MySQL 5.6 Replication: FAQ

MySQL 5.6 Replication: FAQ:
On Wednesday May 16th, we ran a
webinar to provide an overview of all of the new replication features and
enhancements that are previewed in the MySQL 5.6 Development Release –
including Global Transaction IDs, auto-failover and self-healing,
multi-threaded, crash-safe slaves and more.

Collectively, these new capabilities enable
MySQL users to scale for next generation web and cloud applications.

Attendees posted a number of great
questions to the MySQL developers, serving to provide additional insights
into how these new features are implemented.
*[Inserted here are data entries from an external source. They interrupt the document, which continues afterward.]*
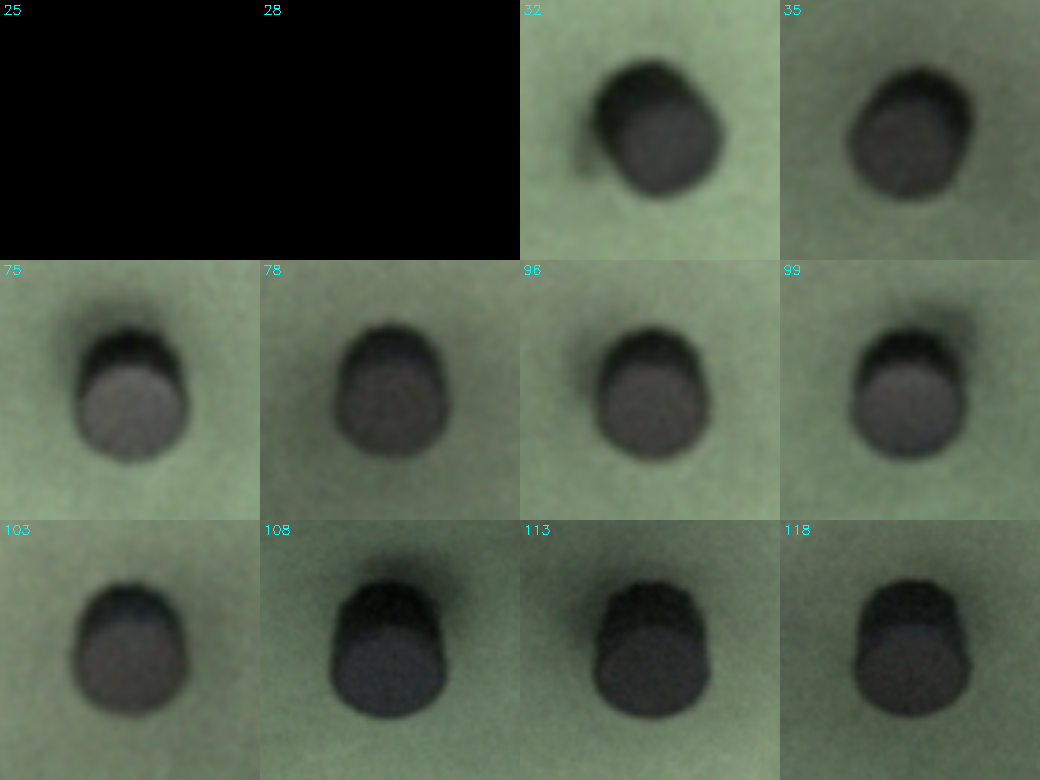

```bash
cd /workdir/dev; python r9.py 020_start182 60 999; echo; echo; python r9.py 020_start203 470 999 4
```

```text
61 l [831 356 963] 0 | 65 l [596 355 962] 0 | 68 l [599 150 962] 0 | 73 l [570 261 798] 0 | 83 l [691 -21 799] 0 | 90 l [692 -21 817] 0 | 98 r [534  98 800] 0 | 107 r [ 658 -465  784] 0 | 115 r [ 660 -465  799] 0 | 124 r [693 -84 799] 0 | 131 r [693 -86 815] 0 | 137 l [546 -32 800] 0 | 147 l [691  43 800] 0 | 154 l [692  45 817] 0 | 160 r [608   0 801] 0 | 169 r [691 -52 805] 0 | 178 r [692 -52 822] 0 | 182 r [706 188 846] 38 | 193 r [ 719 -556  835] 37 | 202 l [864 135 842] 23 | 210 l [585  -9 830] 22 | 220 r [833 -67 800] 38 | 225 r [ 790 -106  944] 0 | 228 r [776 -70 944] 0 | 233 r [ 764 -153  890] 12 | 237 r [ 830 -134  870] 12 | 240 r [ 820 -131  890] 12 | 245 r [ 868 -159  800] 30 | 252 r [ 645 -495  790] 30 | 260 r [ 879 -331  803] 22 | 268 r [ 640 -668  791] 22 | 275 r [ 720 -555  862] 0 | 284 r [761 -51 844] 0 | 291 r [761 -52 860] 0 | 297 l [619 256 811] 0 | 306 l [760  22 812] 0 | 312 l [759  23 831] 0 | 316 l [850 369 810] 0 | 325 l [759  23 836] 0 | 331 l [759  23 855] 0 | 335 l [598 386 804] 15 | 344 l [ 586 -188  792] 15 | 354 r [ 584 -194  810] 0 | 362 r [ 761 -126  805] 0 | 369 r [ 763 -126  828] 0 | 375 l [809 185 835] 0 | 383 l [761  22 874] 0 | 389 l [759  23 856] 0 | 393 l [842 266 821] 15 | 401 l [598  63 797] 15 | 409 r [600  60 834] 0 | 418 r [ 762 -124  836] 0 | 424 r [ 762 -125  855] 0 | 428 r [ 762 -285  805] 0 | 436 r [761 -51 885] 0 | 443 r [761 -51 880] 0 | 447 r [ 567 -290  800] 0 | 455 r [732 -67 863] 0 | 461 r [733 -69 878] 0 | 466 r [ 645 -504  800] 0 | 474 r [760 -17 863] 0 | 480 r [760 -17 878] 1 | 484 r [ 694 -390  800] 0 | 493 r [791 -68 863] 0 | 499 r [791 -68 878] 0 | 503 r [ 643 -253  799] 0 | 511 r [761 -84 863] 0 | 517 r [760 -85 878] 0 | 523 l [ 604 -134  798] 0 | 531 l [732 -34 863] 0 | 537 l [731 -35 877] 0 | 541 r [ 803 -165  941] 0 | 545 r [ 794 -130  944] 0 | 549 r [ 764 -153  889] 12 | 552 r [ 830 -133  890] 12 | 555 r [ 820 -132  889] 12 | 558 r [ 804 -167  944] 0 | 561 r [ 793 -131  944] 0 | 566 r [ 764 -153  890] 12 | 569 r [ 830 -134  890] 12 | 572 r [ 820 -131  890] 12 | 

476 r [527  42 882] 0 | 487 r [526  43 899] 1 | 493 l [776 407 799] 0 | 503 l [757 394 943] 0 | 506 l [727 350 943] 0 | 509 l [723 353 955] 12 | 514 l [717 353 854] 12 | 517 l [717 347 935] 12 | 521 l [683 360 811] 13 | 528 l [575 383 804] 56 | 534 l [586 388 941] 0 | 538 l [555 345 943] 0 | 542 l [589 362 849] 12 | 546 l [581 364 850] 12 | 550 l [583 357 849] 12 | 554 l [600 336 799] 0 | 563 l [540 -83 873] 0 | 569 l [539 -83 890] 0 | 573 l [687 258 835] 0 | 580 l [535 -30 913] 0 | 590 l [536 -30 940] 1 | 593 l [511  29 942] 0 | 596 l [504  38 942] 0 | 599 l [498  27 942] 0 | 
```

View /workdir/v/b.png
So I thought it would be useful to
post those below, for the benefit of those unable to attend the live webinar
(note, you can listen to the On-Demand replay which is available now).

Before getting to the Q&A, there are a
couple of other resources that maybe useful to those wanting to learn more
about Replication in MySQL 5.6

On-Demand webinar
Slides used during the webinar
For more detail on any of the features
discussed below, be sure to check out the Developer Zone article: Replication
developments in MySQL 5.6

So here is the Q&A from the event 

Multi-Threaded
Slaves

The results from recent benchmarking of the
Multi-Threaded Slave enhancement
 were discussed, prompting the following questions

Q. Going
from 0 - 10 threads, did you notice any increase in IOwait on CPU?

A. In this case, yes. The actual
amount depends on a number of factors: your hardware, query/transaction
distribution across databases, server general and InnoDB specific configuration
parameters.

Q. Will the multiple threads work on
different transactions on the same database, or each thread works on a separate
database?

A. Each worker thread works on separate
databases (schemas).


Q. If I set the slave-parallel-workers to
less than the number of databases, can I configure which databases use which worker
threads?

A. There is no such configuration option to
assign a certain Worker thread to a database. Configuring slave-parallel-workers
to less than the number of databases is a good setup. A Worker can handle
multiple databases.


Q. If I create 4 threads and I have 100
databases, can I configure which databases use which threads?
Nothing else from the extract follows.